Dans sa présentation de ce livre, Agnès Levallois, vice -présidente de l'Institut de recherches et d'étude Méditerranée Moyen-Orient, qui a réuni les rapports, relève que l'on est dans le "hors normes ": le traumatisme vécu par la société israélienne par suite de l'ampleur du drame avec 1170 morts civils et militaires et quelque 250 personnes enlevée et retenues en otage par le Hamas; le blocus absolu imposé par l'armée israélienne en représailles, privant la population de tout moyen de survie et soustrayant Gaza à tout regard extérieur; le ciblage par cette même armée du personnel humanitaire et des infrastructures médicales- moins d'une dizaine d'hôpitaux sur 36 fonctionnaient encore à la fin avril dernier avec un manque criant de matériel et de médicaments; enfin, le déluge de feu qui est tombé sur l'enclave provoquant le terrible bilan de 40405 morts au 26 août 2024, en majorité des civils sans parler de plus de 10.000 personnes portées disparues et un million de Gazaouis sans domicile. Selon Euro-Med Human Rights Monitor, l'armée israélienne a largué plus d'explosifs que n'en contenaient les bombes atomiques qui ont décimé Hiroshima et Nagasaki en août 1945.

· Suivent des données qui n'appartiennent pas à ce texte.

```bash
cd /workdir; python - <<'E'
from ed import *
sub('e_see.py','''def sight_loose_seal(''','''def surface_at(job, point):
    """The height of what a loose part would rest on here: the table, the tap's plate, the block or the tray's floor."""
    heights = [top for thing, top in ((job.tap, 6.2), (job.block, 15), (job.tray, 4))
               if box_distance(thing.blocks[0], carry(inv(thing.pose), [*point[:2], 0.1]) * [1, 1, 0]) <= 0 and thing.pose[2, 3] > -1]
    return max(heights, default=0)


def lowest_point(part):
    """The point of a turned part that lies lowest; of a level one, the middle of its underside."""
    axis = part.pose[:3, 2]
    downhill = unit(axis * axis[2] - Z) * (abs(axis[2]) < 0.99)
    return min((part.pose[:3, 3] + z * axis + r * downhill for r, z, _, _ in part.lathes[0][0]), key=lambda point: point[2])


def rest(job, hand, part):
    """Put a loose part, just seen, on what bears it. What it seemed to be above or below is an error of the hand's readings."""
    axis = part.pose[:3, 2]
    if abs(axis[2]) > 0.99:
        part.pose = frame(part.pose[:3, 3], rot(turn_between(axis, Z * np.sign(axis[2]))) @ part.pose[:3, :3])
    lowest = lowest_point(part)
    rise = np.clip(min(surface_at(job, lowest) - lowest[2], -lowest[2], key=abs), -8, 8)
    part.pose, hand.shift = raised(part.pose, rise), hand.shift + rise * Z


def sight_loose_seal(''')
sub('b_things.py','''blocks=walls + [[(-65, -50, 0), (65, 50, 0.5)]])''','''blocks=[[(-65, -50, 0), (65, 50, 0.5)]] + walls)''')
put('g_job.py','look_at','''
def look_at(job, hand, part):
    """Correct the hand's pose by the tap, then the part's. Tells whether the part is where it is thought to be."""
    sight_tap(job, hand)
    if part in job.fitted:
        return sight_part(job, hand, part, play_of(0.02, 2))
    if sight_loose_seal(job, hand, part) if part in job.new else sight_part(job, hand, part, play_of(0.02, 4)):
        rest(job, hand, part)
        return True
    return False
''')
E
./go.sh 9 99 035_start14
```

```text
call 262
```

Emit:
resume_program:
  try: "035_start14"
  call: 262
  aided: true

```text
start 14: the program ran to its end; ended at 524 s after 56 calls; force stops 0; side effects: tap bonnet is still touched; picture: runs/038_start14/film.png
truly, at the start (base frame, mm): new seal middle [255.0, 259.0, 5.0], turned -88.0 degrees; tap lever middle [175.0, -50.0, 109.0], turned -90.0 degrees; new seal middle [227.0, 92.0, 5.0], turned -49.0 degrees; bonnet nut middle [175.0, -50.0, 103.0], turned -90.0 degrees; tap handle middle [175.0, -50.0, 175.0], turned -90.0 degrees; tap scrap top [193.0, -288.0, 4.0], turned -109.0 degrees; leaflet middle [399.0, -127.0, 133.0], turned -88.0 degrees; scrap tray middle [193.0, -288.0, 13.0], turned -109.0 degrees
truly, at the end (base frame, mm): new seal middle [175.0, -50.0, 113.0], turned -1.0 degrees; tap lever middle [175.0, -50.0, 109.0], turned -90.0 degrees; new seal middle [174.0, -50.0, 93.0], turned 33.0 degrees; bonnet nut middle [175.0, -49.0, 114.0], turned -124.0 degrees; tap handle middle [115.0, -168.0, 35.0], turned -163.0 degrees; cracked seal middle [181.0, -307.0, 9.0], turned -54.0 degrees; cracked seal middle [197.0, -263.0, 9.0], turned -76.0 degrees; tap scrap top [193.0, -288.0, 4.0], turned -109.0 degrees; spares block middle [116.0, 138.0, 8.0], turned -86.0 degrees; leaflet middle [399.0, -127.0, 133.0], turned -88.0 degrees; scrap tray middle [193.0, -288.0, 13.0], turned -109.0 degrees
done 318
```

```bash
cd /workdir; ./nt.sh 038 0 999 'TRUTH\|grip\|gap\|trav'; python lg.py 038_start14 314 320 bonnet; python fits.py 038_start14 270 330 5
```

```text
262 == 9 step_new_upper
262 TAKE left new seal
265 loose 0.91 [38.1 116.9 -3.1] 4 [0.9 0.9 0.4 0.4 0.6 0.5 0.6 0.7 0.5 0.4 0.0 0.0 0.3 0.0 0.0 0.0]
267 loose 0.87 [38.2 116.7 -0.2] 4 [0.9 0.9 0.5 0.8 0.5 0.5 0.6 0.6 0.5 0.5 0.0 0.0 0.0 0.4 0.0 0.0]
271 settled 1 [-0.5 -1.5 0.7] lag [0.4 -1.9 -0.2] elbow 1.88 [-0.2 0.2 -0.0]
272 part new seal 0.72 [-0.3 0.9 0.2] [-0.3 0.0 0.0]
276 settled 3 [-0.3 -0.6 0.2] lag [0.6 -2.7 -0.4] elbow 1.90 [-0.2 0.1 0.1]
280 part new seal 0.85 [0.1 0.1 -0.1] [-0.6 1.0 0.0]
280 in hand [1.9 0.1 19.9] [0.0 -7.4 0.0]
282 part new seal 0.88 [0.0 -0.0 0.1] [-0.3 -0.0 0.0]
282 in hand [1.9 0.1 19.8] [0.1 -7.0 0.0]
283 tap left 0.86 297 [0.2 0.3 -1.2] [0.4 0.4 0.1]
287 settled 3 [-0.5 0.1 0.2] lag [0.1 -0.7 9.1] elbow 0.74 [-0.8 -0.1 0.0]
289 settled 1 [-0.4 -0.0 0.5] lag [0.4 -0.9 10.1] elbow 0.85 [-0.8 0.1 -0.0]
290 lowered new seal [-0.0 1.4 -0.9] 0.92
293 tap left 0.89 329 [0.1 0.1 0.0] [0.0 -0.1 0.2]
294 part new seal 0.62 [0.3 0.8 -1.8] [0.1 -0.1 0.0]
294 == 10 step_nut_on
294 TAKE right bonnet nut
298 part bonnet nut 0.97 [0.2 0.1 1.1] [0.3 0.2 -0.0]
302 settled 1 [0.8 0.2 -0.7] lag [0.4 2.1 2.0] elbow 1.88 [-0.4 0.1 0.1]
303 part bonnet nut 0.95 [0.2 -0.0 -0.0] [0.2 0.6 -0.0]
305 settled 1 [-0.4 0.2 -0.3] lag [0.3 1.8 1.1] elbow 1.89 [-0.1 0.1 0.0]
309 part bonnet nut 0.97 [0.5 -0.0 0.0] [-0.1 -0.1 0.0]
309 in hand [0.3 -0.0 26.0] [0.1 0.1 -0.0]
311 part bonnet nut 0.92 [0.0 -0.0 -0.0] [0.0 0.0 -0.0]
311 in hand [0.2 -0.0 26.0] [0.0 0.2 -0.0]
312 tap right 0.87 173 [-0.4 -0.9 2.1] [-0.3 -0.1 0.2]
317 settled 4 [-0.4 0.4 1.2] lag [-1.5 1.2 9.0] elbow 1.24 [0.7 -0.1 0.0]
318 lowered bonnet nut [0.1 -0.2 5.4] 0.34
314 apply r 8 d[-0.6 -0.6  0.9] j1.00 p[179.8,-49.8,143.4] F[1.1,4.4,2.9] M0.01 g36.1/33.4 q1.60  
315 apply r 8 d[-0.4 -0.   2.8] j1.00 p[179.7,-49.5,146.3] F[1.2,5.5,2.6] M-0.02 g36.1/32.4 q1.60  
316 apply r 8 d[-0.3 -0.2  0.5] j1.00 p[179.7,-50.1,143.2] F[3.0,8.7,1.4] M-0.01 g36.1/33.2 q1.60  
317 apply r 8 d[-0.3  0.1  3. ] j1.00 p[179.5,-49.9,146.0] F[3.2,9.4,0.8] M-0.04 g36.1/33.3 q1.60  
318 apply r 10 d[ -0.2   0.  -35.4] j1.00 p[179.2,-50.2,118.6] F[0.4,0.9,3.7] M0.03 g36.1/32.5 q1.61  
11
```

Cela dit, il vaut de relever que le 7 octobre a fait resurgir la question palestinienne de la pire façon qui soit. L'attaque de Hamas, aussi horrible soit-elle, ne doit pas être déconnectée de l'histoire depuis la création de l'État d'Israël en 1948. Sans cette contextualisation qui ne justifie aucun crime, on se condamne à opposer sans fin l'horreur à l'horreur; ce qui ne permet pas de savoir ni de comprendre et n'aide pas à rechercher une solution. Gaza subit un système d'apartheid; elle vit sous blocus depuis 2007. C'est un territoire occupé, une "prison à ciel ouvert"; la tentation du nettoyage ethnique se généralise; une politique patiemment élaborée par Netanyahou de faire disparaître la "question palestinienne"; le droit international humanitaire sapé; et la fabrique systématique du chaos.
Les Gazaouis n'ont pour l'heure aucune voie de sortie. Mais 1'histoire est dynamique : "Free Palestine!"